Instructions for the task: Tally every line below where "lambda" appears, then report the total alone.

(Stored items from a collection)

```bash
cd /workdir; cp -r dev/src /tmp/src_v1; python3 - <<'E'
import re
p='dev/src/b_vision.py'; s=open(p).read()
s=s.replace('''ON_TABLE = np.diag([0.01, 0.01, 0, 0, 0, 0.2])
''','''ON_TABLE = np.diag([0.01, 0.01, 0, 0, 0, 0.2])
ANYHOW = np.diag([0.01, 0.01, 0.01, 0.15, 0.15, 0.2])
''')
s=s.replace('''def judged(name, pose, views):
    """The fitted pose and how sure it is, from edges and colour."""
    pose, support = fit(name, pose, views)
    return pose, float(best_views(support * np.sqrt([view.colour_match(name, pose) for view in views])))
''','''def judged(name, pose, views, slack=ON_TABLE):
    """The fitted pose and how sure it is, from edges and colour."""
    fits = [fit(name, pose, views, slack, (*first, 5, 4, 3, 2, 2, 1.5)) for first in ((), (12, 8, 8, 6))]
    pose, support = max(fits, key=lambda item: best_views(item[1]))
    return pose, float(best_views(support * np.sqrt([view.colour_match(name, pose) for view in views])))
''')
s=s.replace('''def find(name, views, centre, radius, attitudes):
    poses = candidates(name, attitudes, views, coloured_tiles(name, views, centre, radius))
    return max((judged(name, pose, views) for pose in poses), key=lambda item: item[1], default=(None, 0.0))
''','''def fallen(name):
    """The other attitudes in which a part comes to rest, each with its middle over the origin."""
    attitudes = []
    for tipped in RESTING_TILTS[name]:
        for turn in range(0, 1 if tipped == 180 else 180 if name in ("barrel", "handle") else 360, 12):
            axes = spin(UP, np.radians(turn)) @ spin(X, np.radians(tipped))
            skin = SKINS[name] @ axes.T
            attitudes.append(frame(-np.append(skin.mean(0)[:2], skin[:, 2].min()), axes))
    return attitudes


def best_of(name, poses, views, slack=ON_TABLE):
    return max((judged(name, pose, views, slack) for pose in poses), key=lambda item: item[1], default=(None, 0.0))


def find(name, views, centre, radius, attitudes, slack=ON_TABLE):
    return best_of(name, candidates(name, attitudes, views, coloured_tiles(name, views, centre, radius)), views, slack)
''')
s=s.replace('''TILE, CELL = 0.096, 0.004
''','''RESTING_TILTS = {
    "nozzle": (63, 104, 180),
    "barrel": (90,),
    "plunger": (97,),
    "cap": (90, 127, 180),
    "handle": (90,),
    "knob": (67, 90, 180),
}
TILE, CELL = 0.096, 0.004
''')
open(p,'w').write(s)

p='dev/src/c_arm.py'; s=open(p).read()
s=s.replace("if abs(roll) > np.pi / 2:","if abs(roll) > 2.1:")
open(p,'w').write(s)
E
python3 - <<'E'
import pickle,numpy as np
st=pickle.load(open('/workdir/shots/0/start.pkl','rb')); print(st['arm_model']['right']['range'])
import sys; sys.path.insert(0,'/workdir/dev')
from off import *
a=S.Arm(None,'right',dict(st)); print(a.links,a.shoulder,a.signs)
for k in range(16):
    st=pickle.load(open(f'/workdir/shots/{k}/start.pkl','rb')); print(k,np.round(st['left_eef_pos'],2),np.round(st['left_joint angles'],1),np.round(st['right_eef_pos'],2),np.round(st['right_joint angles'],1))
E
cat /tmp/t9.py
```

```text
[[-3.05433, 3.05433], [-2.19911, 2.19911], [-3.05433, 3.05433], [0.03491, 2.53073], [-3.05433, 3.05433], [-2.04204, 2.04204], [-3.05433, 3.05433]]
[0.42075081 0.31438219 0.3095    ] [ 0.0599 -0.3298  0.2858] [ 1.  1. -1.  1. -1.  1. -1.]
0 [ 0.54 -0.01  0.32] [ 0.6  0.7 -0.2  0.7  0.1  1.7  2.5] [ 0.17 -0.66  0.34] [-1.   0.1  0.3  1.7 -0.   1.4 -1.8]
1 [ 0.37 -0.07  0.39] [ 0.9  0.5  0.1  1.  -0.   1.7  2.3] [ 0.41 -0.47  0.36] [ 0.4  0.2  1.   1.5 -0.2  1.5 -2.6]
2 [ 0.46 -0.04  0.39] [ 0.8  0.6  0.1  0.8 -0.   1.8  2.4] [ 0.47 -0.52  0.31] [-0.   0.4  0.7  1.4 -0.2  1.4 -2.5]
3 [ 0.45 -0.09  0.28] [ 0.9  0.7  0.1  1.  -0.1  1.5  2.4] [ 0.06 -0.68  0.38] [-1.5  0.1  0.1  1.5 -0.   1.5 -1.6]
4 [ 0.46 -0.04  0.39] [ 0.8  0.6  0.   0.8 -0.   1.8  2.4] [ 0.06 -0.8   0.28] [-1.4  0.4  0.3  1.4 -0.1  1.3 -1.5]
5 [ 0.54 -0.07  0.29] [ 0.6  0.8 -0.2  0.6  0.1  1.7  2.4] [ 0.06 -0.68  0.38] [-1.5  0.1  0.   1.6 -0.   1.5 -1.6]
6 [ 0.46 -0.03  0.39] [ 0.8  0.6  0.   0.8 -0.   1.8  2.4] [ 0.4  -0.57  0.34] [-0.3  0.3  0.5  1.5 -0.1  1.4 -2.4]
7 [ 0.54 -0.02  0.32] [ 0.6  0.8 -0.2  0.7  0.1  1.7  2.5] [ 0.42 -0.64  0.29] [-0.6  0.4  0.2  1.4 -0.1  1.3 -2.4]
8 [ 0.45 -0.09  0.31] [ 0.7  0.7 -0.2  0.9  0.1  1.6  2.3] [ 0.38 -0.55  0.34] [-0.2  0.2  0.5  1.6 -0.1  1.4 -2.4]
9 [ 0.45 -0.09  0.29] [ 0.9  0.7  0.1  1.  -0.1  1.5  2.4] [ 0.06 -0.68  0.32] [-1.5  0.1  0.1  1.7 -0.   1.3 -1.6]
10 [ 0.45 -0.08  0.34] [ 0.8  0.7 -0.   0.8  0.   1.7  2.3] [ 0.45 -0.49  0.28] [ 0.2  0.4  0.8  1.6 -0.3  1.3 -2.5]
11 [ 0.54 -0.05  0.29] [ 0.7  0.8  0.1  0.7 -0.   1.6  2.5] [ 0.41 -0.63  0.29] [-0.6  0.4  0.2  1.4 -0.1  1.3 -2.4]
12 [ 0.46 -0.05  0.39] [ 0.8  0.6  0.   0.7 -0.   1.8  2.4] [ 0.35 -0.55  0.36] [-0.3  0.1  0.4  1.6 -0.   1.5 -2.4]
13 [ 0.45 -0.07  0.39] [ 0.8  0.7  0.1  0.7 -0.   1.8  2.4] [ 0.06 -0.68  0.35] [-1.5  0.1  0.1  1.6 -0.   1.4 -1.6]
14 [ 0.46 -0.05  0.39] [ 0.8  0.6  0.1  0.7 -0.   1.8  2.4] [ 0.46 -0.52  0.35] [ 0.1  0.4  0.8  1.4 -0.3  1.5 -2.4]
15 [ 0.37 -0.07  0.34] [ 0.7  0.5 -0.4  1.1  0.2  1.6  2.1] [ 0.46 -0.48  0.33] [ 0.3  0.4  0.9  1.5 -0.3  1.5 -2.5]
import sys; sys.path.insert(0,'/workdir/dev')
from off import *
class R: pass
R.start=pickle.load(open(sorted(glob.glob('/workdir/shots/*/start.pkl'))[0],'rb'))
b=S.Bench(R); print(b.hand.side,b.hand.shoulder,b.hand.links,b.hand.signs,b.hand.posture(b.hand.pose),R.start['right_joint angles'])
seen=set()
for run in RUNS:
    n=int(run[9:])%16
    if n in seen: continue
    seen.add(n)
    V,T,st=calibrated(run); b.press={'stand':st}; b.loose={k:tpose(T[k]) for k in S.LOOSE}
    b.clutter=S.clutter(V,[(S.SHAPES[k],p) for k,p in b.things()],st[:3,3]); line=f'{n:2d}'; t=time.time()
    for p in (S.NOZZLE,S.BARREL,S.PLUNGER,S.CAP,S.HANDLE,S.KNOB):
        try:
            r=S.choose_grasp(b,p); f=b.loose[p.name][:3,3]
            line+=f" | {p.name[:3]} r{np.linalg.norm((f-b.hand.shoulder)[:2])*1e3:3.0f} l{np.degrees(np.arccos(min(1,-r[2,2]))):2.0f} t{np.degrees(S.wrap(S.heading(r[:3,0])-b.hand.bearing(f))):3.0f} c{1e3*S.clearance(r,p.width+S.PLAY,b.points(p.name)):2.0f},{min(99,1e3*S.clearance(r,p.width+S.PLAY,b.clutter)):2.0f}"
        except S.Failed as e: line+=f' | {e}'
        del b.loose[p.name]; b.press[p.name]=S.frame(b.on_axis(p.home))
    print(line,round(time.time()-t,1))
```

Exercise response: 3